Wednesday, July 4, 2012

Knife & Fork


According to the knife & fork website it “is a restaurant that minimizes its impact on the environment and maximizes its impact on local economy by sourcing nearly all ingredients and materials from extremely local growers and suppliers.

The menu offers only seasonal and sustainable dishes that reflect the traditions and culture of the mountains or North Carolina.”

The restaurant is run by a husband and wife team, Chef Nathan Allen and his spouse Wendy. They opened knife & fork restaurant in July of 2009 after both leaving careers in Los Angles. Chef Nate studied at Johnson & Wales University in Rhode Island. He was on the opening culinary team of the James Beard Award winning Chef, Suzanne Goin, in her restaurant AOC (achieving “Most Popular Restaurant” – Los Angles/Zagat 2005-2006). He followed that up by working as a chef to many elite patrons for about five years. Wendy worked as a restaurant manager at high profile restaurants learning the ins and outs of the administrative side of managing a dining room.

Half of the dining room in knife & fork
Together they make an incredible team that covers all the bases. Both consistently refer to what they think the guest is looking for when they come to the restaurant. The guests don’t even have to come in the door to get a sense of a different style of restaurant. Wendy leaves several tables set without table cloth for those customers that feel more comfortable going without. Anticipating the guests’ needs and how they will dine doesn’t just happen. It comes with experience, knowledge, forethought and the willingness to work hard to make it happen for the guest. This team does it.

The two dishes I tried were fascinating studies in the use of local ingredients with a very few exceptions. Starting with a prosciutto wrapped rabbit livers skewered atop chili popcorn and pralines drizzled with reduced balsamic. The farmer who provides the rabbit provides all that he raises for knife & fork. I’m not the fondest of liver to begin with but the ingredients melded together to raise the bar for me. I could still taste the rich earthiness of the rabbit liver but it was rounded out by the prosciutto and balsamic. The pralines and chili popcorn added a sweet and spicy element to the dish to make it even more fascinating. When Chef was asked why he added a drizzle of olive oil to the plate. He said that he anticipated the diner to get just a little of the olive oil on each bite as we negotiate the bite and ingredients on the fork adding another hint of flavor.

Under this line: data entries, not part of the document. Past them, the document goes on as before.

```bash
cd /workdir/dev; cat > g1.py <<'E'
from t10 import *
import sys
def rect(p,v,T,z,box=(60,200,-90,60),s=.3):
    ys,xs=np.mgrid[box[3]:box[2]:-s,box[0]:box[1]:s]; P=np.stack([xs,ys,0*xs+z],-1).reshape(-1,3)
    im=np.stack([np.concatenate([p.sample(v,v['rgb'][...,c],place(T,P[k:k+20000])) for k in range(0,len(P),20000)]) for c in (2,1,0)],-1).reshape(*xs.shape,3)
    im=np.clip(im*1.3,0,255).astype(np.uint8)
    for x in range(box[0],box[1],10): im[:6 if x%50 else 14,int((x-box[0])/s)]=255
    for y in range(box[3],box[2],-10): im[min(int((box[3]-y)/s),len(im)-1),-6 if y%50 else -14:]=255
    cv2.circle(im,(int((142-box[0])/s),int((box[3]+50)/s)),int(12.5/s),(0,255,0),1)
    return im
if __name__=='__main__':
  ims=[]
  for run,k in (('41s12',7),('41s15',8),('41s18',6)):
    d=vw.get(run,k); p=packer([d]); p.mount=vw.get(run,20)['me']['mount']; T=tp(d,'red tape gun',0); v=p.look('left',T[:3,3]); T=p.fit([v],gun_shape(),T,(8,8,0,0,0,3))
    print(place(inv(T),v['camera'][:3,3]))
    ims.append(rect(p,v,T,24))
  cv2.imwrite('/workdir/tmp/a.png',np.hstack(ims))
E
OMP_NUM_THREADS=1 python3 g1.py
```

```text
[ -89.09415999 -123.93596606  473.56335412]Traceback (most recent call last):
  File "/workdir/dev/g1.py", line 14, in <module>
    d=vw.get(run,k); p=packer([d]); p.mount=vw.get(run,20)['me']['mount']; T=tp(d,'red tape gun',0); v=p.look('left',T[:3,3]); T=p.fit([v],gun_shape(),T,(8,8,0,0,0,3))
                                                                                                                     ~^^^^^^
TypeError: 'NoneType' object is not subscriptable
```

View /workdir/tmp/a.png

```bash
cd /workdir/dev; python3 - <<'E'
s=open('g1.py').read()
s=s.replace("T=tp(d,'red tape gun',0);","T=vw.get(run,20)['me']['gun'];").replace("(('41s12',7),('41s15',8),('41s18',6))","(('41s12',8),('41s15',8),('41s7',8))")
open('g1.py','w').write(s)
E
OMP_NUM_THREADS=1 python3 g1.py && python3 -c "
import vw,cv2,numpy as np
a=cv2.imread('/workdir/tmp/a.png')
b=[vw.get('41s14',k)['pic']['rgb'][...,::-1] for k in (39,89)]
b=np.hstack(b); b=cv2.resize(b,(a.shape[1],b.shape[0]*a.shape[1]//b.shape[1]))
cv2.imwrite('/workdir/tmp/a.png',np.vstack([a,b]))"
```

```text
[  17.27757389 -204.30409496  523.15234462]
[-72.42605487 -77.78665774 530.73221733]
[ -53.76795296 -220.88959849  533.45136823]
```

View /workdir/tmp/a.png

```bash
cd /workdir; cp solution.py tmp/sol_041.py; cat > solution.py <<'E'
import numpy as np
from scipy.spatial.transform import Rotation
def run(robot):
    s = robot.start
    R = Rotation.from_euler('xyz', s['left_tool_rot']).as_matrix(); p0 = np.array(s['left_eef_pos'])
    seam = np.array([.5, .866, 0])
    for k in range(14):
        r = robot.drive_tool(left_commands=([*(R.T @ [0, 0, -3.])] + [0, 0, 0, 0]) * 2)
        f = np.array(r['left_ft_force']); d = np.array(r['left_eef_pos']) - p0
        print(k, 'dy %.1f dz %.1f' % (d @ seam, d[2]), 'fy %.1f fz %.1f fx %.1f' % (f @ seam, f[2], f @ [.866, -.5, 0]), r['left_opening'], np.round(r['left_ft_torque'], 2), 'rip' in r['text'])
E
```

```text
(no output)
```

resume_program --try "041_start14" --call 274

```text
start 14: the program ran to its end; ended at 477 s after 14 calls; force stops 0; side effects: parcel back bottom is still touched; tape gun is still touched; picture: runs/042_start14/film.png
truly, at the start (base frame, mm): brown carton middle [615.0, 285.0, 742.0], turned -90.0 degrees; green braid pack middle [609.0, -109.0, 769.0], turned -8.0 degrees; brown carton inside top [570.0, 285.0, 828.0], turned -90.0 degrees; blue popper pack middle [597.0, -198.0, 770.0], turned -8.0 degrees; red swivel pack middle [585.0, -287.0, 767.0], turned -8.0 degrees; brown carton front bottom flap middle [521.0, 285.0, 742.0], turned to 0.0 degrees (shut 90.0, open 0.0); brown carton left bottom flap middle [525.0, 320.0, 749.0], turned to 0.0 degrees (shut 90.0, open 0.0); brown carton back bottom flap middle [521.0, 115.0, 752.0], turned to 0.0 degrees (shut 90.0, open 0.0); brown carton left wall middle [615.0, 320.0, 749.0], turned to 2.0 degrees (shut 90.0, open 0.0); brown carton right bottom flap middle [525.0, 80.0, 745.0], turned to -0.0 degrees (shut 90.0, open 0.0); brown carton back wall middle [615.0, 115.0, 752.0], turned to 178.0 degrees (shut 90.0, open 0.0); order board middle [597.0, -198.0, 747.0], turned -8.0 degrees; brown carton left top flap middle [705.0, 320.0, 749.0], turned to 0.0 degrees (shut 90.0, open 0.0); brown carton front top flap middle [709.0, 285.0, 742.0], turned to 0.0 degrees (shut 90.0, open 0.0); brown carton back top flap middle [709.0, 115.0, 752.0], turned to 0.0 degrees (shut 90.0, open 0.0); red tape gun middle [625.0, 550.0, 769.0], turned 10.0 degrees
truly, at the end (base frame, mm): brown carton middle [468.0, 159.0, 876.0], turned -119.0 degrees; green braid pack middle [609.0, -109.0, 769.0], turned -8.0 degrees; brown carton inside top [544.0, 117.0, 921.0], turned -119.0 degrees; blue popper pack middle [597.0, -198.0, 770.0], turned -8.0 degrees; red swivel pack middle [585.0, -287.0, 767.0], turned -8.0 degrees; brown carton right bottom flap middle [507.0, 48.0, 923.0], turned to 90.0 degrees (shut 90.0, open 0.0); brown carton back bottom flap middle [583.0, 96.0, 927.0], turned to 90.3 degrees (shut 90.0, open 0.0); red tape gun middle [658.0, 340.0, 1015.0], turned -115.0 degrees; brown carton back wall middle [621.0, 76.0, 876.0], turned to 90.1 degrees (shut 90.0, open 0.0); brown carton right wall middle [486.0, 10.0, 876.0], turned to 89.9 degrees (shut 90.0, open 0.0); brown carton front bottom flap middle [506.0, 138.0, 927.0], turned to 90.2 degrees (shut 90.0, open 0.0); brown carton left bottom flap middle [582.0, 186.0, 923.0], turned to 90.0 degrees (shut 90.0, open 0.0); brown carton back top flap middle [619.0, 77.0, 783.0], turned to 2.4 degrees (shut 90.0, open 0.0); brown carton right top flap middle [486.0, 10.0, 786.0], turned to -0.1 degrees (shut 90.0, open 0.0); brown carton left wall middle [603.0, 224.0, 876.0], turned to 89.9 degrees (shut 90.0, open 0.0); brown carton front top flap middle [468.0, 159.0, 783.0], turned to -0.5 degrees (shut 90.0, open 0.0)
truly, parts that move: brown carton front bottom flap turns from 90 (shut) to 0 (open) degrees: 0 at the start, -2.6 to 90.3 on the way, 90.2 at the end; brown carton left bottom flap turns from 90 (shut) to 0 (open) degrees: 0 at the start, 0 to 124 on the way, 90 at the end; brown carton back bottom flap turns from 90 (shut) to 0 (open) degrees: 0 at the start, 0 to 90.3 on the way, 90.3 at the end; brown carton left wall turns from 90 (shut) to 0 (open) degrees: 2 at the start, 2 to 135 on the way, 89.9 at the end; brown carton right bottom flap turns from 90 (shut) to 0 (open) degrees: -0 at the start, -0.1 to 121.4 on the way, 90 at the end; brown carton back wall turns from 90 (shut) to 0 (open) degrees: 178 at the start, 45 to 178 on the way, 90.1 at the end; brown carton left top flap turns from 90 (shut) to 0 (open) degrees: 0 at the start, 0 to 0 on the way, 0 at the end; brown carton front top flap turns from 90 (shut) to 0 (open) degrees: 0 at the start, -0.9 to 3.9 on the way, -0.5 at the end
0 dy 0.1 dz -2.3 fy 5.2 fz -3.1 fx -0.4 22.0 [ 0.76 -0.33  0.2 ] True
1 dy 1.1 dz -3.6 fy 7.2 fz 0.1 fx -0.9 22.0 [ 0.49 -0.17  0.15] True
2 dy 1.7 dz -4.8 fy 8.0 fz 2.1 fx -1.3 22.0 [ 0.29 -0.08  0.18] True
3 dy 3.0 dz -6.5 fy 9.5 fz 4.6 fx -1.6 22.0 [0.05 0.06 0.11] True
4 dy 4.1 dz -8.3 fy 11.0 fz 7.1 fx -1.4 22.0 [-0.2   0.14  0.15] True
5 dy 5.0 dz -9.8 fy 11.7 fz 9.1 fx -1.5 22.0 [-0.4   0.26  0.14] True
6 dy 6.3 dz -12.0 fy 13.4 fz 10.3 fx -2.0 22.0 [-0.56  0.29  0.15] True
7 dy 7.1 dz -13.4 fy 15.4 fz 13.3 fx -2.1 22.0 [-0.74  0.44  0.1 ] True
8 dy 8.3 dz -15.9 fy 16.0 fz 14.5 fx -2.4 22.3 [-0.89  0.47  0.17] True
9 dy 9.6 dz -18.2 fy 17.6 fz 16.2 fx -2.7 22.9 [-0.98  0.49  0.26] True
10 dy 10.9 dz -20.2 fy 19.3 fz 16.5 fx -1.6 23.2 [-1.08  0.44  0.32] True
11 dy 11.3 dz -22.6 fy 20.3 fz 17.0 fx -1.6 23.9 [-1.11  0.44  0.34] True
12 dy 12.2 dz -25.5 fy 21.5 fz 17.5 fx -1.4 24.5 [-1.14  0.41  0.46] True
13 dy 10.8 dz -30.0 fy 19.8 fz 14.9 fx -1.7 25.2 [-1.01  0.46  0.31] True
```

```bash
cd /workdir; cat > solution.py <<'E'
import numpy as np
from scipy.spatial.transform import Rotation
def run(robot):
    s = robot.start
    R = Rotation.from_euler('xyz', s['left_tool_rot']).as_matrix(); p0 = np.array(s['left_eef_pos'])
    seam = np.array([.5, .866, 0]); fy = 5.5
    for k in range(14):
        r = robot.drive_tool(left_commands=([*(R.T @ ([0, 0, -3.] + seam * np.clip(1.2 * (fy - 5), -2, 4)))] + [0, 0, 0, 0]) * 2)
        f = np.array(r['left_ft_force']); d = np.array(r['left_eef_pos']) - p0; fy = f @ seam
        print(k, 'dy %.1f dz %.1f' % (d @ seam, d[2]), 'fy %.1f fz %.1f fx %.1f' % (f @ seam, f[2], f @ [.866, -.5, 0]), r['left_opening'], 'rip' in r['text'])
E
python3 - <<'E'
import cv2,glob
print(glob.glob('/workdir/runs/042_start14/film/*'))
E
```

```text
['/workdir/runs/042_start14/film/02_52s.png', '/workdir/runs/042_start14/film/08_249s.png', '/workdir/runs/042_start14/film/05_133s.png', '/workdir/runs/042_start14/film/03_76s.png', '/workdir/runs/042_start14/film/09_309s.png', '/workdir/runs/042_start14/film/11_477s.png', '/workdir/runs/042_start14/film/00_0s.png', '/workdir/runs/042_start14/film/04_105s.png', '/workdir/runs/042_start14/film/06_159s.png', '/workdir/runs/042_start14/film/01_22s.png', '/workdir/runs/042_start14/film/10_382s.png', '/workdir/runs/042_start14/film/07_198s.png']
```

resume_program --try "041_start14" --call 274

The second dish was the crispy pulled pork with corn shoots and sautéed mustard greens and red Russian kale. This appeared more like a salad when it arrived with the pulled pork under the greens. The first item I tried was a corn shoot and it offered that sweet light corn profile that is so refreshing. The pork was prepared so that it was all crispy adding a nice texture to each bite. The greens added a bit of spice and the corn shoots gave their touch of sweetness giving the dish a more complete appeal for the senses.

In the two dishes the following ingredients were not from around these parts: olive oil, balsamic vinegar, chili spice and prosciutto. Chef Nate almost seemed apologetic that he acquired the pork from about an hour away and the popcorn from South Carolina. There is a true farm to table mentality at knife & fork that is hard to come by even in this local food haven of Western North Carolina. Nate and Wendy take their business serious and their passion is obvious.

I highly recommend taking the time to visit knife & fork. There are just over 40 seats, they do take reservations and walk-ins and they are closed on Mondays. I understand the Sunday Brunch is wonderful but also very busy. It is much easier to get in during the week.